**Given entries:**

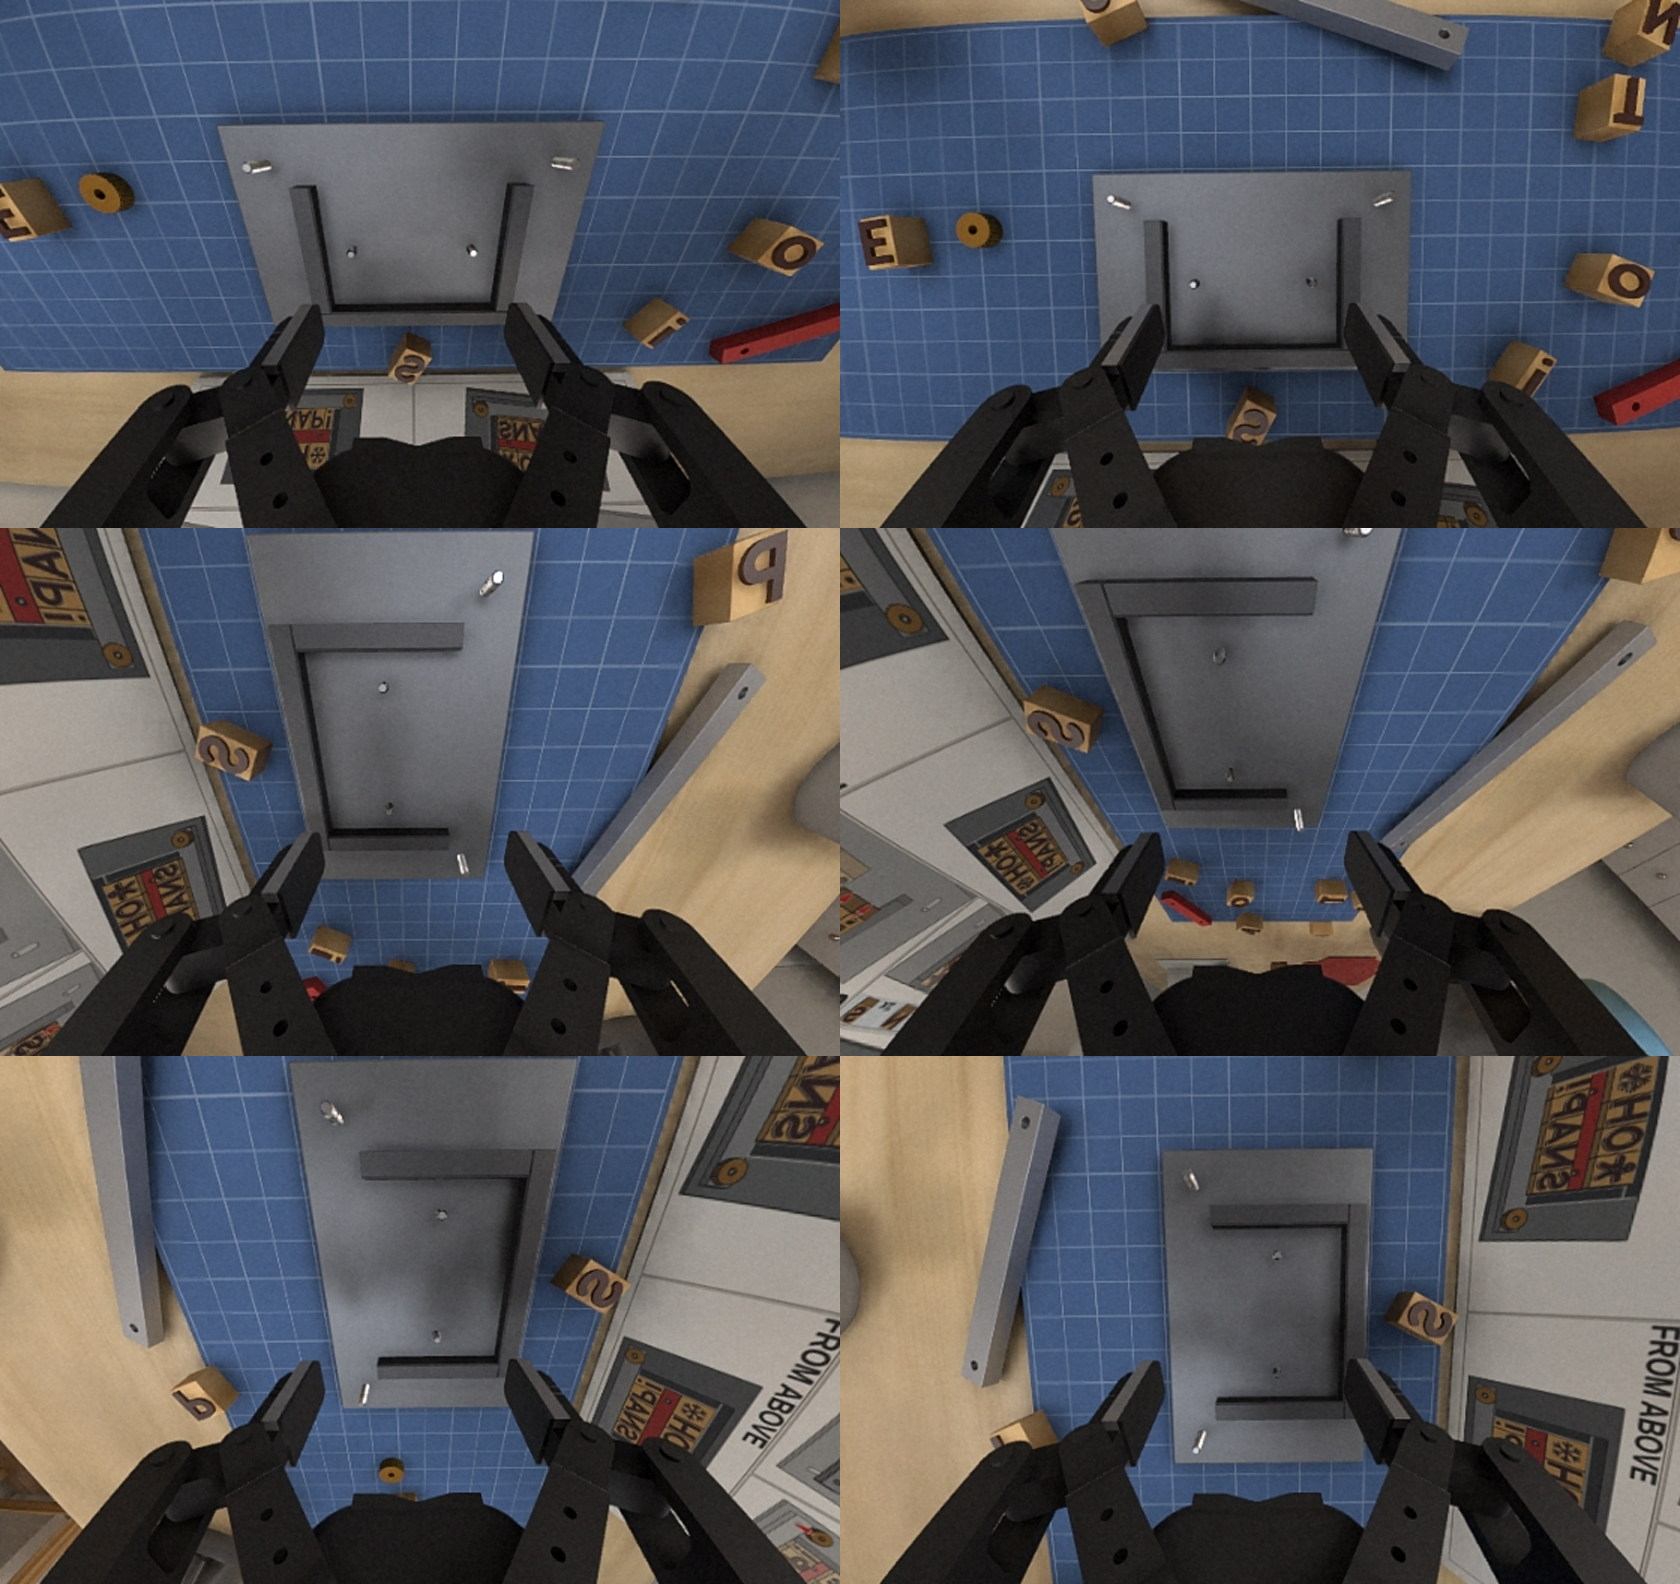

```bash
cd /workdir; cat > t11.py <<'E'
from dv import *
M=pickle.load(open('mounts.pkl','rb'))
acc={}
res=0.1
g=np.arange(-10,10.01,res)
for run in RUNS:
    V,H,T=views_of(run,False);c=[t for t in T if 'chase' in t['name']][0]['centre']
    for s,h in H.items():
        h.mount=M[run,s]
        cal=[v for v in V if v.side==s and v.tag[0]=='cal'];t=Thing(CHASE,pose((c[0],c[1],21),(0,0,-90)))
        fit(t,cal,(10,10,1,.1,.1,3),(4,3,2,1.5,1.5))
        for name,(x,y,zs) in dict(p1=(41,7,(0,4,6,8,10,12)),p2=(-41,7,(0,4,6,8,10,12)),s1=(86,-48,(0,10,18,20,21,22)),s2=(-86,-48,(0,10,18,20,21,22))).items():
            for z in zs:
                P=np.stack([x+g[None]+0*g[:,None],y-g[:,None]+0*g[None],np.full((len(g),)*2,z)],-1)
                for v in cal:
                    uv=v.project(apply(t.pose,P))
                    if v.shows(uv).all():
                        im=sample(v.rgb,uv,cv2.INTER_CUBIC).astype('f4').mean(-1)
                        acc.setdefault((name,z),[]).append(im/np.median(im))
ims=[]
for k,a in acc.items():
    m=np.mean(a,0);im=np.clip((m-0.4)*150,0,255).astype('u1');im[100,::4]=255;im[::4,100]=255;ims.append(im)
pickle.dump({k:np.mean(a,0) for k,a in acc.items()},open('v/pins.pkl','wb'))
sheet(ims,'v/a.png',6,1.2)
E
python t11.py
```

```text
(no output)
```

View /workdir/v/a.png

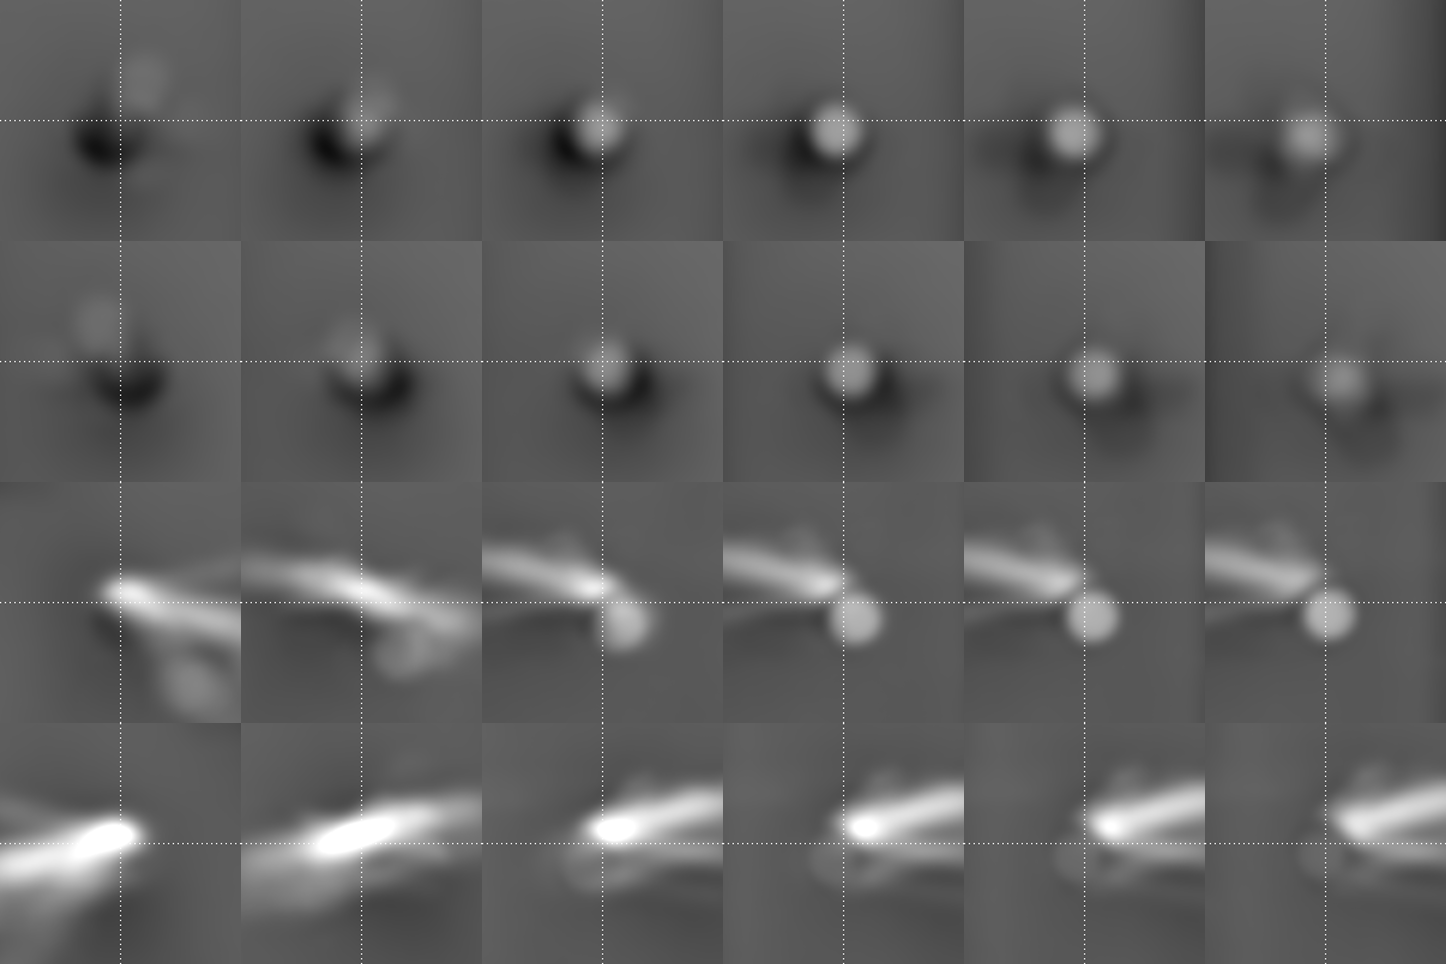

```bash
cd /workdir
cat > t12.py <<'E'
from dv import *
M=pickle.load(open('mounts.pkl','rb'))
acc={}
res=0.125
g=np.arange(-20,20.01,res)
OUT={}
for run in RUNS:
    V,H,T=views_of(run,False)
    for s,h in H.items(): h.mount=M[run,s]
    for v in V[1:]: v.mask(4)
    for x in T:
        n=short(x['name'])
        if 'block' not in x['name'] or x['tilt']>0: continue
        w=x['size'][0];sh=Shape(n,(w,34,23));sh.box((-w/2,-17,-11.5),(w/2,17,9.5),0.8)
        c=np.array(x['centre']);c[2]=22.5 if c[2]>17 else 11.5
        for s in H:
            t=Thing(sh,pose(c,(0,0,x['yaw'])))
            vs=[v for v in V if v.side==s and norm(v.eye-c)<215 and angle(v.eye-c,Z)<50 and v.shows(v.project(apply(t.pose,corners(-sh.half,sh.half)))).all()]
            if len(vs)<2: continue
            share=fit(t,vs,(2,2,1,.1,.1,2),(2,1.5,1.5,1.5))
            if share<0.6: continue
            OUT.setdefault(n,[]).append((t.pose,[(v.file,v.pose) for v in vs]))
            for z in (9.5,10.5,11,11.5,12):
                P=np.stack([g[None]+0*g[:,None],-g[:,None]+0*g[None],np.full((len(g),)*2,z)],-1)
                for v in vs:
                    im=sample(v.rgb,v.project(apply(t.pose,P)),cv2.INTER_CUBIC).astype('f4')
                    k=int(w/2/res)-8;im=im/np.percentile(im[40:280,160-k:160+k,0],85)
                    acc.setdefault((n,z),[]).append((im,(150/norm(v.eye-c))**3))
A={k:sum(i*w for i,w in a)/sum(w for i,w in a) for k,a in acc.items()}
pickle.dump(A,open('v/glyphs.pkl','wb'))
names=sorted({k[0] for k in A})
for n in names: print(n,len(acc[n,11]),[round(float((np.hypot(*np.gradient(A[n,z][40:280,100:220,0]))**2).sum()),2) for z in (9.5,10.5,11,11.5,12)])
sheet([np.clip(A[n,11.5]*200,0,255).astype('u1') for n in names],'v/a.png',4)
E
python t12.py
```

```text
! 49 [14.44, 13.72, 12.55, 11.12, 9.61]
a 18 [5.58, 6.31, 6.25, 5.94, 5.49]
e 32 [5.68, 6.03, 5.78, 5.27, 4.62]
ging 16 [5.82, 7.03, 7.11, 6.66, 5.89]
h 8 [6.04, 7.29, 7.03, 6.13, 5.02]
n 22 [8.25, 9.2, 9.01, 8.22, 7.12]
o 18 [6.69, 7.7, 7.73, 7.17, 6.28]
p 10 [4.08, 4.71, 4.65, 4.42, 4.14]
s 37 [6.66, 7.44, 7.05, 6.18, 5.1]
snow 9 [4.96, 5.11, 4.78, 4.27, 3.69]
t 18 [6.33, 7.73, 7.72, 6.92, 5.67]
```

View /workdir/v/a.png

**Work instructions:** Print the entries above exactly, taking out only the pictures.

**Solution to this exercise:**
```bash
cd /workdir; cat > t11.py <<'E'
from dv import *
M=pickle.load(open('mounts.pkl','rb'))
acc={}
res=0.1
g=np.arange(-10,10.01,res)
for run in RUNS:
    V,H,T=views_of(run,False);c=[t for t in T if 'chase' in t['name']][0]['centre']
    for s,h in H.items():
        h.mount=M[run,s]
        cal=[v for v in V if v.side==s and v.tag[0]=='cal'];t=Thing(CHASE,pose((c[0],c[1],21),(0,0,-90)))
        fit(t,cal,(10,10,1,.1,.1,3),(4,3,2,1.5,1.5))
        for name,(x,y,zs) in dict(p1=(41,7,(0,4,6,8,10,12)),p2=(-41,7,(0,4,6,8,10,12)),s1=(86,-48,(0,10,18,20,21,22)),s2=(-86,-48,(0,10,18,20,21,22))).items():
            for z in zs:
                P=np.stack([x+g[None]+0*g[:,None],y-g[:,None]+0*g[None],np.full((len(g),)*2,z)],-1)
                for v in cal:
                    uv=v.project(apply(t.pose,P))
                    if v.shows(uv).all():
                        im=sample(v.rgb,uv,cv2.INTER_CUBIC).astype('f4').mean(-1)
                        acc.setdefault((name,z),[]).append(im/np.median(im))
ims=[]
for k,a in acc.items():
    m=np.mean(a,0);im=np.clip((m-0.4)*150,0,255).astype('u1');im[100,::4]=255;im[::4,100]=255;ims.append(im)
pickle.dump({k:np.mean(a,0) for k,a in acc.items()},open('v/pins.pkl','wb'))
sheet(ims,'v/a.png',6,1.2)
E
python t11.py
```

```text
(no output)
```

View /workdir/v/a.png


```bash
cd /workdir
cat > t12.py <<'E'
from dv import *
M=pickle.load(open('mounts.pkl','rb'))
acc={}
res=0.125
g=np.arange(-20,20.01,res)
OUT={}
for run in RUNS:
    V,H,T=views_of(run,False)
    for s,h in H.items(): h.mount=M[run,s]
    for v in V[1:]: v.mask(4)
    for x in T:
        n=short(x['name'])
        if 'block' not in x['name'] or x['tilt']>0: continue
        w=x['size'][0];sh=Shape(n,(w,34,23));sh.box((-w/2,-17,-11.5),(w/2,17,9.5),0.8)
        c=np.array(x['centre']);c[2]=22.5 if c[2]>17 else 11.5
        for s in H:
            t=Thing(sh,pose(c,(0,0,x['yaw'])))
            vs=[v for v in V if v.side==s and norm(v.eye-c)<215 and angle(v.eye-c,Z)<50 and v.shows(v.project(apply(t.pose,corners(-sh.half,sh.half)))).all()]
            if len(vs)<2: continue
            share=fit(t,vs,(2,2,1,.1,.1,2),(2,1.5,1.5,1.5))
            if share<0.6: continue
            OUT.setdefault(n,[]).append((t.pose,[(v.file,v.pose) for v in vs]))
            for z in (9.5,10.5,11,11.5,12):
                P=np.stack([g[None]+0*g[:,None],-g[:,None]+0*g[None],np.full((len(g),)*2,z)],-1)
                for v in vs:
                    im=sample(v.rgb,v.project(apply(t.pose,P)),cv2.INTER_CUBIC).astype('f4')
                    k=int(w/2/res)-8;im=im/np.percentile(im[40:280,160-k:160+k,0],85)
                    acc.setdefault((n,z),[]).append((im,(150/norm(v.eye-c))**3))
A={k:sum(i*w for i,w in a)/sum(w for i,w in a) for k,a in acc.items()}
pickle.dump(A,open('v/glyphs.pkl','wb'))
names=sorted({k[0] for k in A})
for n in names: print(n,len(acc[n,11]),[round(float((np.hypot(*np.gradient(A[n,z][40:280,100:220,0]))**2).sum()),2) for z in (9.5,10.5,11,11.5,12)])
sheet([np.clip(A[n,11.5]*200,0,255).astype('u1') for n in names],'v/a.png',4)
E
python t12.py
```

```text
! 49 [14.44, 13.72, 12.55, 11.12, 9.61]
a 18 [5.58, 6.31, 6.25, 5.94, 5.49]
e 32 [5.68, 6.03, 5.78, 5.27, 4.62]
ging 16 [5.82, 7.03, 7.11, 6.66, 5.89]
h 8 [6.04, 7.29, 7.03, 6.13, 5.02]
n 22 [8.25, 9.2, 9.01, 8.22, 7.12]
o 18 [6.69, 7.7, 7.73, 7.17, 6.28]
p 10 [4.08, 4.71, 4.65, 4.42, 4.14]
s 37 [6.66, 7.44, 7.05, 6.18, 5.1]
snow 9 [4.96, 5.11, 4.78, 4.27, 3.69]
t 18 [6.33, 7.73, 7.72, 6.92, 5.67]
```

View /workdir/v/a.png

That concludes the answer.